Wednesday, August 31, 2005

Katrina Back Story

The following is from Editor and Publisher:

 
New Orleans had long known it was highly vulnerable to flooding and a direct hit from a hurricane. In fact, the federal government has been working with state and local officials in the region since the late 1960s on major hurricane and flood relief efforts. When flooding from a massive rainstorm in May 1995 killed six people, Congress authorized the Southeast Louisiana Urban Flood Control Project, or SELA.

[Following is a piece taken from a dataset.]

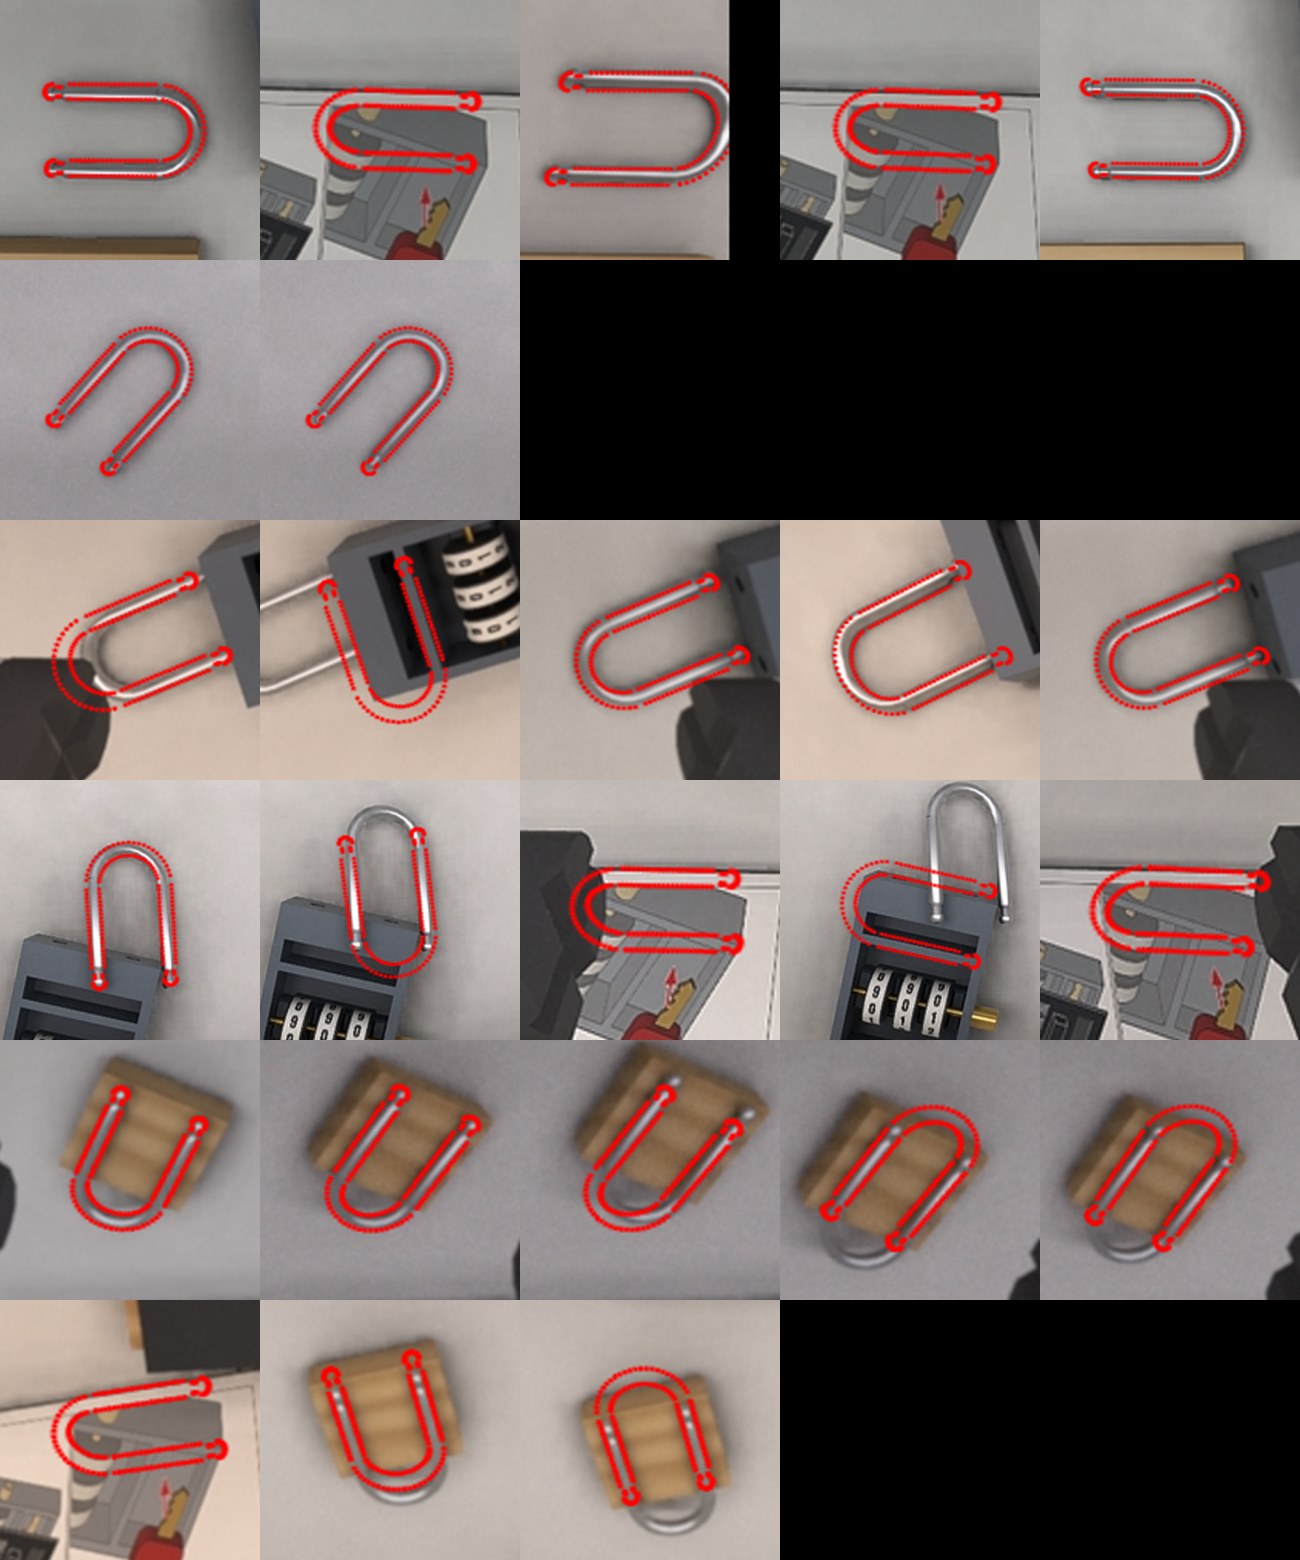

Over the next 10 years, the Army Corps of Engineers, tasked with carrying out SELA, spent $430 million on shoring up levees and building pumping stations, with $50 million in local aid. But at least $250 million in crucial projects remained, even as hurricane activity in the Atlantic Basin increased dramatically and the levees surrounding New Orleans continued to subside

Yet after 2003, the flow of federal dollars toward SELA dropped to a trickle. The Corps never tried to hide the fact that the spending pressures of the war in Iraq, as well as homeland security -- coming at the same time as federal tax cuts -- was the reason for the strain. At least nine articles in the Times-Picayune from 2004 and 2005 specifically cite the cost of Iraq as a reason for the lack of hurricane- and flood-control dollars.
[...]
The 2004 hurricane season was the worst in decades. In spite of that, the federal government came back this spring with the steepest reduction in hurricane and flood-control funding for New Orleans in history. Because of the proposed cuts, the Corps office there imposed a hiring freeze. Officials said that money targeted for the SELA project -- $10.4 million, down from $36.5 million -- was not enough to start any new jobs.
There was, at the same time, a growing recognition that more research was needed to see what New Orleans must do to protect itself from a Category 4 or 5 hurricane. But once again, the money was not there.
 


Hunter at Daily Kos comments thusly:

 
A lot of people are going to huff and bluster about making this disaster a political issue. Put bluntly, however, what government does and does not choose to spend money on for the essential safety of its citizens is a political issue, and a very basic one at that. The administration willfully reduced the budget for the protective levees around New Orleans to a level where even maintaining the current levee height was impossible, in order to shift that Corps money into Iraq. I'd say that's a political big deal.

Pouring guns and gold into Iraq while ignoring basic aspects of America's own domestic safety was a risk that the Bush administration was willing to take. Now the neo-cons of the administration and their tubthumping supporters have a vivid demonstration of why pumping money into Iraq combined with deficit-causing tax cuts combined with cutting basic domestic safety programs has results a bit more sanguinary than the careful spreadsheets of either Karl Rove or Grover Norquist might convey.